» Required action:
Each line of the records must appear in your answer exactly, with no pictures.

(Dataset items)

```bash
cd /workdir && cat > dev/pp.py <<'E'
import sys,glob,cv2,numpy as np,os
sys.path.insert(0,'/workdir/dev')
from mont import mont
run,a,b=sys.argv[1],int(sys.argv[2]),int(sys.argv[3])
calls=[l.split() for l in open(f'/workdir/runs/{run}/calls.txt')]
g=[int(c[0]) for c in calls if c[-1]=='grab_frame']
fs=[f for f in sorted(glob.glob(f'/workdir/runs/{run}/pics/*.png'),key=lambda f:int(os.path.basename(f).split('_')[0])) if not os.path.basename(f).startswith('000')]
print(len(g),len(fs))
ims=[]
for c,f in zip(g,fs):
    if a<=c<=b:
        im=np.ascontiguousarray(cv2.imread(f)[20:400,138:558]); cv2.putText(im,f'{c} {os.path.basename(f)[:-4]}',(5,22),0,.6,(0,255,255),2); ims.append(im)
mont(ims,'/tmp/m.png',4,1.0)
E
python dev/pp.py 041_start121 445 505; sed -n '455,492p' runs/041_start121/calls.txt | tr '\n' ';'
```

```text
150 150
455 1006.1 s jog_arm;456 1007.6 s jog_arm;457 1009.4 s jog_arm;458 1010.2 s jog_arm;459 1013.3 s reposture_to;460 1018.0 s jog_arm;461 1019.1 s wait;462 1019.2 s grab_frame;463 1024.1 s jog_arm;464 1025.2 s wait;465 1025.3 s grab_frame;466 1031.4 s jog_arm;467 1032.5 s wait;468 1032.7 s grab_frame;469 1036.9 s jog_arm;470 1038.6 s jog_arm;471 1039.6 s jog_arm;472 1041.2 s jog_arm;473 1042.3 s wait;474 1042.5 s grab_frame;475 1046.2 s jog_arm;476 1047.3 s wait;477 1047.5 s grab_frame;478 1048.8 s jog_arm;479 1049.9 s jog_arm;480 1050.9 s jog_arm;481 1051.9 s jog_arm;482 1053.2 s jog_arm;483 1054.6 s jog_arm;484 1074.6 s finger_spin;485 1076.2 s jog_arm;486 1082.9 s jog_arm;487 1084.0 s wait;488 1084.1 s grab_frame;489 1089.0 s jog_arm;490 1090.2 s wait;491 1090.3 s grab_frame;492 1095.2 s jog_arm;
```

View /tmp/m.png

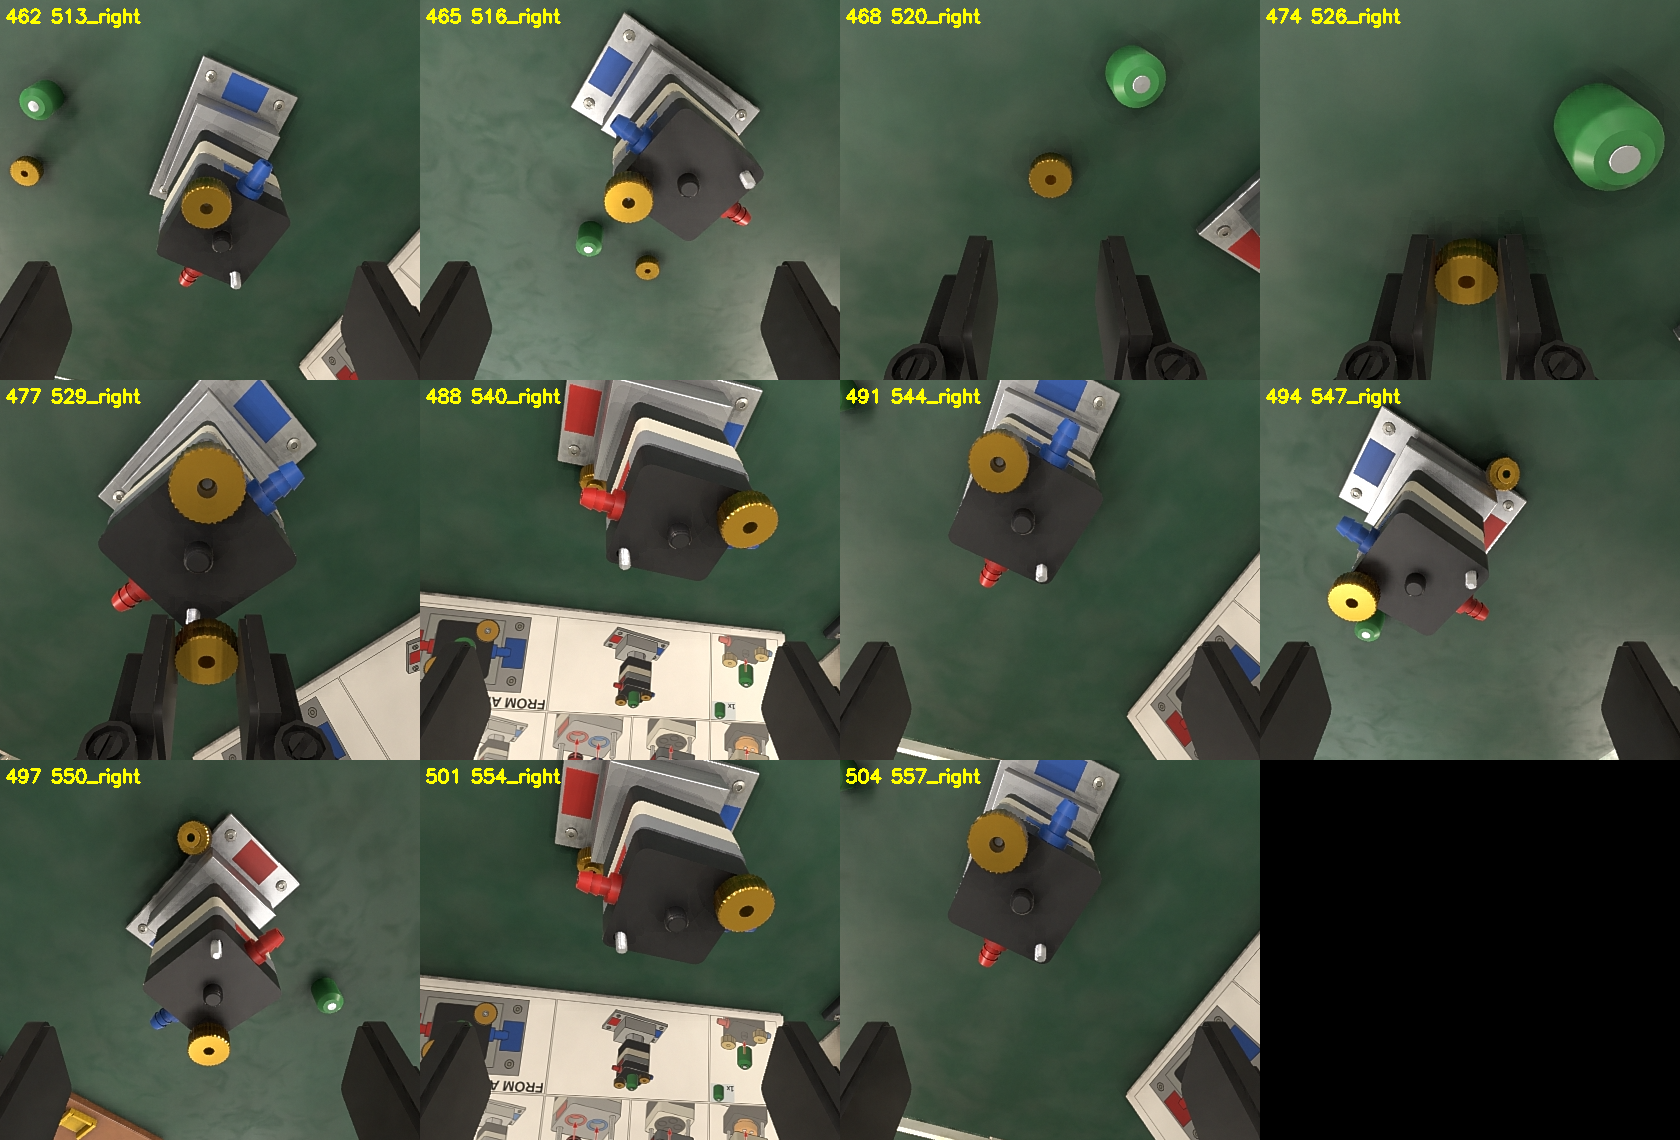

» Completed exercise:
```bash
cd /workdir && cat > dev/pp.py <<'E'
import sys,glob,cv2,numpy as np,os
sys.path.insert(0,'/workdir/dev')
from mont import mont
run,a,b=sys.argv[1],int(sys.argv[2]),int(sys.argv[3])
calls=[l.split() for l in open(f'/workdir/runs/{run}/calls.txt')]
g=[int(c[0]) for c in calls if c[-1]=='grab_frame']
fs=[f for f in sorted(glob.glob(f'/workdir/runs/{run}/pics/*.png'),key=lambda f:int(os.path.basename(f).split('_')[0])) if not os.path.basename(f).startswith('000')]
print(len(g),len(fs))
ims=[]
for c,f in zip(g,fs):
    if a<=c<=b:
        im=np.ascontiguousarray(cv2.imread(f)[20:400,138:558]); cv2.putText(im,f'{c} {os.path.basename(f)[:-4]}',(5,22),0,.6,(0,255,255),2); ims.append(im)
mont(ims,'/tmp/m.png',4,1.0)
E
python dev/pp.py 041_start121 445 505; sed -n '455,492p' runs/041_start121/calls.txt | tr '\n' ';'
```

```text
150 150
455 1006.1 s jog_arm;456 1007.6 s jog_arm;457 1009.4 s jog_arm;458 1010.2 s jog_arm;459 1013.3 s reposture_to;460 1018.0 s jog_arm;461 1019.1 s wait;462 1019.2 s grab_frame;463 1024.1 s jog_arm;464 1025.2 s wait;465 1025.3 s grab_frame;466 1031.4 s jog_arm;467 1032.5 s wait;468 1032.7 s grab_frame;469 1036.9 s jog_arm;470 1038.6 s jog_arm;471 1039.6 s jog_arm;472 1041.2 s jog_arm;473 1042.3 s wait;474 1042.5 s grab_frame;475 1046.2 s jog_arm;476 1047.3 s wait;477 1047.5 s grab_frame;478 1048.8 s jog_arm;479 1049.9 s jog_arm;480 1050.9 s jog_arm;481 1051.9 s jog_arm;482 1053.2 s jog_arm;483 1054.6 s jog_arm;484 1074.6 s finger_spin;485 1076.2 s jog_arm;486 1082.9 s jog_arm;487 1084.0 s wait;488 1084.1 s grab_frame;489 1089.0 s jog_arm;490 1090.2 s wait;491 1090.3 s grab_frame;492 1095.2 s jog_arm;
```

View /tmp/m.png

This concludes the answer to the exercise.